Other economists might also characterize this outcome as consistent with the Lerner symmetry theorem, that is: "If a country reduces how much it buys from the rest of the world in imports, it will not need to sell as much to the rest of the world in exports."
This perception may be because these statements on their surface may seem intuitive: VATs are imposed on imports and rebated on exports. Conversely, economists' explanations about exchange rates and trade and balance of payment equilibrium may be complex. As a result, the perception that VATs are trade barriers may persist.

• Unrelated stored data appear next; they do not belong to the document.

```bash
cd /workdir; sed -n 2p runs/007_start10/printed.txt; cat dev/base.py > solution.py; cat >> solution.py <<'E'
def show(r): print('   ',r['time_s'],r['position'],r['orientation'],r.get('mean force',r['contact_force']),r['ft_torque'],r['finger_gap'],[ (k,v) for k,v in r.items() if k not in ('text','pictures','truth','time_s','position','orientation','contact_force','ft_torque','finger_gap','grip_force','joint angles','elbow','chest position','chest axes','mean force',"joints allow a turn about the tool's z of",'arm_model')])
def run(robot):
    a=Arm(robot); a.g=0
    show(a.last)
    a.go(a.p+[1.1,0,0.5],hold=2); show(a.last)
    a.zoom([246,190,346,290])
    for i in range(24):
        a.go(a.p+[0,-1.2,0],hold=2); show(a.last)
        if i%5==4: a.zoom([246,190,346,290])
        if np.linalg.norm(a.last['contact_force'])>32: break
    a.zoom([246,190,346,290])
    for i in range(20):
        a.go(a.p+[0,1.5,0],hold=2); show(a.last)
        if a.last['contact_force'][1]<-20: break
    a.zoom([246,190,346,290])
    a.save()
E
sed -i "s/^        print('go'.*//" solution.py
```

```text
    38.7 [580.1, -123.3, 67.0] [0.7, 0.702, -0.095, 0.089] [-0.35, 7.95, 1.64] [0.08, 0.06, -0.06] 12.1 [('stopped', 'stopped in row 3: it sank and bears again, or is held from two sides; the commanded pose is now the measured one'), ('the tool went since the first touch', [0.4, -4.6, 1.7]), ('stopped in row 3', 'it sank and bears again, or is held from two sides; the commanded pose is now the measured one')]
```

One illustration that may help clarify the neutrality of border adjustments is to return to a comparison to retail sales taxes, A uniform VAT is equivalent to a uniform retail sales tax. Both tax domestic consumption regardless of where goods or services were produced. Since a retail sales tax is collected at the final stage of domestic consumption, it is the same as if the tax were imposed at an earlier stage and border adjustments made. A retail sales tax does not favor domestic over foreign production and, as it is not imposed on exports, it does not discourage or encourage imports and exports. These observations together imply that a VAT (like a retail sales tax) neither encourages nor discourages exports or imports. Therefore, VATs are not generally characterized by economists as tariffs or export subsidies.